Abstract

This study investigated the effect of financial deepening on the performance of manufacturing firms in Nigeria from 1970 to 2016. The data were sourced from the Central Bank of Nigeria Statistical Bulletin and the National Bureau of Statistics. The model was specified, and the hypotheses were tested with the Autoregressive Distributed Lag model and Mann-Whitney U Test test. The Augmented Dickey-Fuller, Phillips-Perron and Breusch-Pagan-Godfrey tests were carried out to ensure robust regression results.
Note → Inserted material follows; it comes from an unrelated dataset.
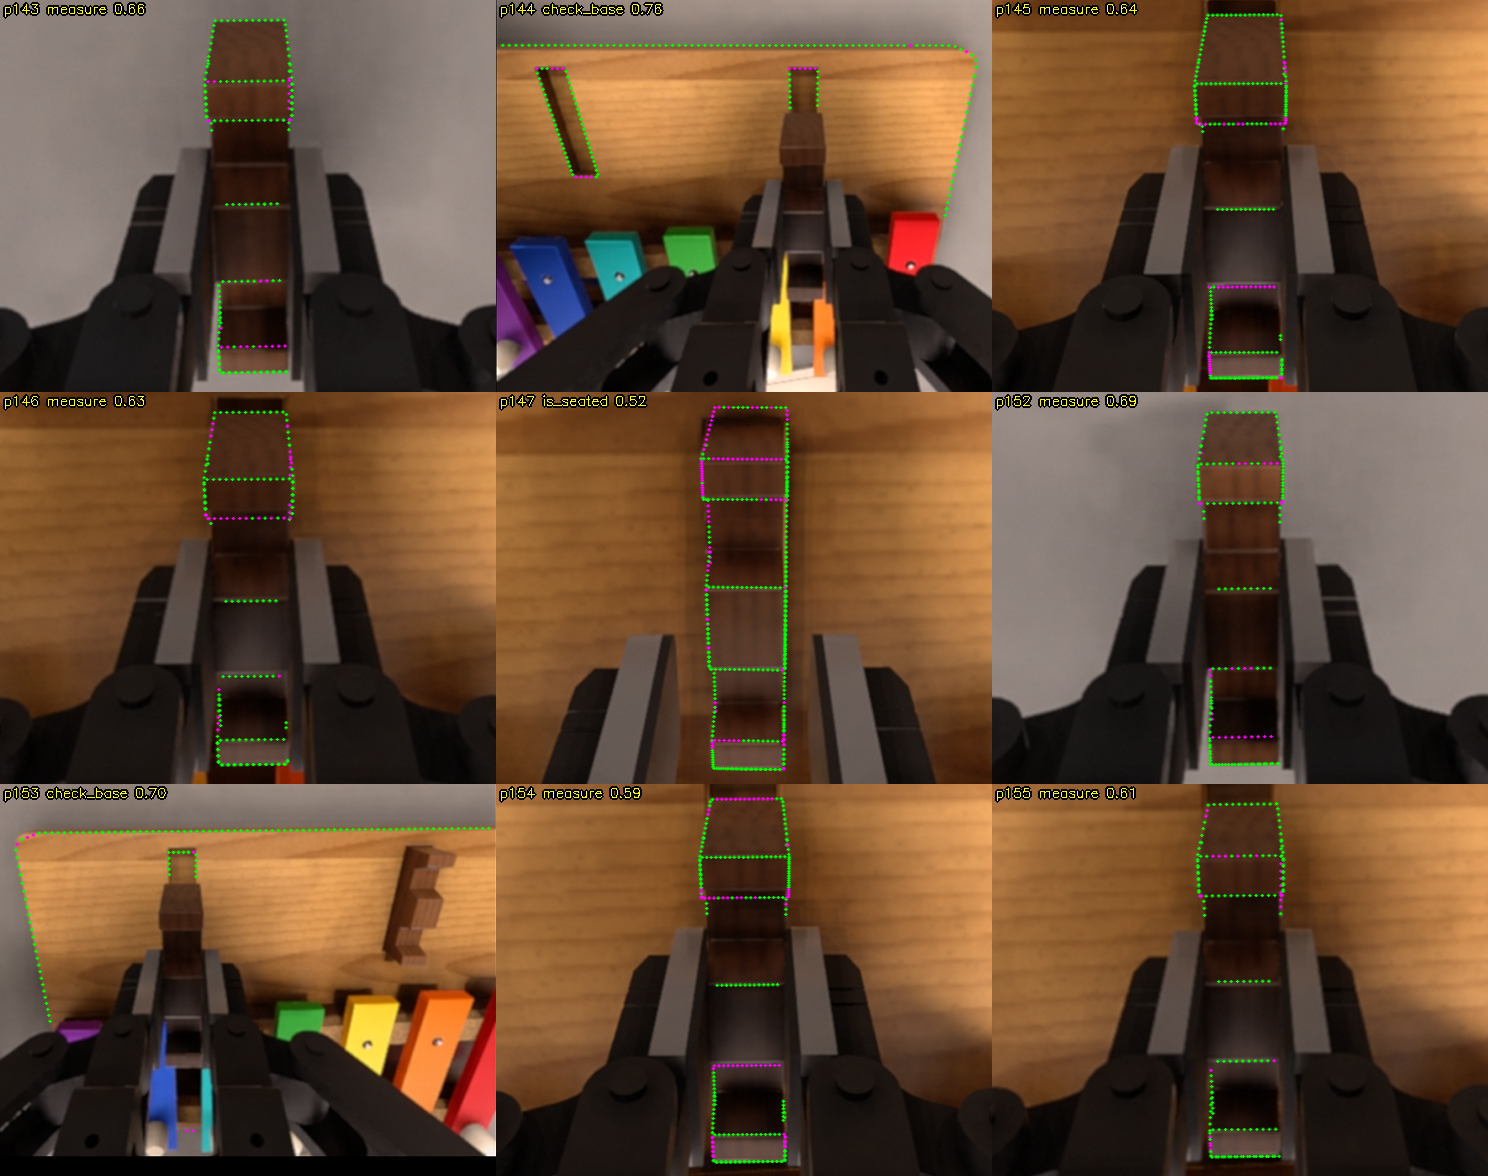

Results obtained from the study revealed that broad money supply has direct and significant impact on index of manufacturing production (p-value= 0.0039) in Nigeria, credit to private sector has indirect and insignificant impact on index of manufacturing production (p-value= 0.1167) in Nigeria and market capitalization has an indirect and significant impact on index of manufacturing production (p-value= 0.0051) in the long-run and a direct and insignificant impact (p-value= 0.1596) in the short-run. The study also discovered that financial deepening impacted more on the manufacturing sector performance in the post-financial reforms period. The study therefore recommended that government should launch new financial reforms capable of enhancing the accessibility of manufacturing sector to credit and ensure adequate implementation and monitoring of the existing policies on financial reforms in Nigeria with a view to deepening the Nigerian financial system and thereby promoting manufacturing firms’ performance in Nigeria.